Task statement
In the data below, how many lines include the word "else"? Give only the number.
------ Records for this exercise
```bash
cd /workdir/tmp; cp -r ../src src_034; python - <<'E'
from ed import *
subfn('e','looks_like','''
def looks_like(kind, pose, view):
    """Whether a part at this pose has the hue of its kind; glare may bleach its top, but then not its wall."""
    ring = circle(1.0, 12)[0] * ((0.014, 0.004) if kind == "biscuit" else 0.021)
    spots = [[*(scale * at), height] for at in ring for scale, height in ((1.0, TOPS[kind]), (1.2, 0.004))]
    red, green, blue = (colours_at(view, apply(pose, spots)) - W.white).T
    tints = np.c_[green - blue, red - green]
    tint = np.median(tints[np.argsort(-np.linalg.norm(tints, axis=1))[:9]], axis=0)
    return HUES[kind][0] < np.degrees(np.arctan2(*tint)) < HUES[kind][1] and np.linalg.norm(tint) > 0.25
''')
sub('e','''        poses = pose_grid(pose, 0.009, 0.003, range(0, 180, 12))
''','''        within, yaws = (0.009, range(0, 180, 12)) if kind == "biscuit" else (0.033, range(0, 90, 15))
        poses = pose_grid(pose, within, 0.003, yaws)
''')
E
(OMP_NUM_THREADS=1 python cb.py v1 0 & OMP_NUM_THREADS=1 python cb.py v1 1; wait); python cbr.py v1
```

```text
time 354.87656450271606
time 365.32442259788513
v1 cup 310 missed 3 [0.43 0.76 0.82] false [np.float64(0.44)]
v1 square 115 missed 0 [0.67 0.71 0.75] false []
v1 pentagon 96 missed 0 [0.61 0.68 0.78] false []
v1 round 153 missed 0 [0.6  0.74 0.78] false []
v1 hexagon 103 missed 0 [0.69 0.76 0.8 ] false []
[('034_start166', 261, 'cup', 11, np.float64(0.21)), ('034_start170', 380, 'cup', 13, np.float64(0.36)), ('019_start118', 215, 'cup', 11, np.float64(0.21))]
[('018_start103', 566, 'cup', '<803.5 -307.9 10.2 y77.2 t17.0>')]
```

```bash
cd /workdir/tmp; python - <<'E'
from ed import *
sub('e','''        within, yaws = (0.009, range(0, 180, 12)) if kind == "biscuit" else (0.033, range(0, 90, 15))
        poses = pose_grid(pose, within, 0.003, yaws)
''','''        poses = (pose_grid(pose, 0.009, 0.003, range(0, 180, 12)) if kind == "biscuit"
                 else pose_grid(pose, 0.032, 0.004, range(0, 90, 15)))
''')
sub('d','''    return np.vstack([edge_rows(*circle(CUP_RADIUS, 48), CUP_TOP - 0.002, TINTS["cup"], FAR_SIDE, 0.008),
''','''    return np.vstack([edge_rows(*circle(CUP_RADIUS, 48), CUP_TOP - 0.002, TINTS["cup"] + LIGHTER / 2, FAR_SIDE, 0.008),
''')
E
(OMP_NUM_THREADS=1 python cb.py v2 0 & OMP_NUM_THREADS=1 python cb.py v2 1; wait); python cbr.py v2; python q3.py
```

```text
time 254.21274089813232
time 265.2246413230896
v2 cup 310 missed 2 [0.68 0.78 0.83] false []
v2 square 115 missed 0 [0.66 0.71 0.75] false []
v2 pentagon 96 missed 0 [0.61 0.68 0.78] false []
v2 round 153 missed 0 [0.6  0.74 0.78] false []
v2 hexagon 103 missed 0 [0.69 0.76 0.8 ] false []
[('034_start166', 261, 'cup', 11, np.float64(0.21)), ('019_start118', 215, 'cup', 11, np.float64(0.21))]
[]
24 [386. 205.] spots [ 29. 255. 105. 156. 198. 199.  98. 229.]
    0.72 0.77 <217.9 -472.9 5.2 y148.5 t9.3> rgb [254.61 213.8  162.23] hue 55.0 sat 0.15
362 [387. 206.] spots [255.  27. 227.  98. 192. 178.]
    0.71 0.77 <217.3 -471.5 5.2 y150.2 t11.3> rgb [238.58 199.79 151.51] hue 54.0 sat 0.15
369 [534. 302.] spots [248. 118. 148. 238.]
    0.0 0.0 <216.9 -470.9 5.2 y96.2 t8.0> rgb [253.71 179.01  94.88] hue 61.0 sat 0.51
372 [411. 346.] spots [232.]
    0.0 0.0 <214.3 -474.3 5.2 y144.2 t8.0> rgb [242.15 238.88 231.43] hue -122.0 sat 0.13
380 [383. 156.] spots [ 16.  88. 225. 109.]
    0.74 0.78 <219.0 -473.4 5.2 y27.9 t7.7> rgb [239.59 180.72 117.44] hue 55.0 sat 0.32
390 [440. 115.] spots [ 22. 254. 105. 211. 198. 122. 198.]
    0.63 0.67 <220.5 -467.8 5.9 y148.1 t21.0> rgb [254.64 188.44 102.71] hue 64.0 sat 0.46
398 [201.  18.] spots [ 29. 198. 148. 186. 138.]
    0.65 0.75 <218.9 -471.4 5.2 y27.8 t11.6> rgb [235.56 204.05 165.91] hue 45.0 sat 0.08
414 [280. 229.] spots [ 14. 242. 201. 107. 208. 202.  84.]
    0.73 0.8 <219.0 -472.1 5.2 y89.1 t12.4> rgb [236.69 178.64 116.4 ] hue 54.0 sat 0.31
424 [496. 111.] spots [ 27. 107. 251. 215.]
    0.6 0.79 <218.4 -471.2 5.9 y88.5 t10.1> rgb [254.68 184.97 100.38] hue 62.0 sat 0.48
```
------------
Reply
4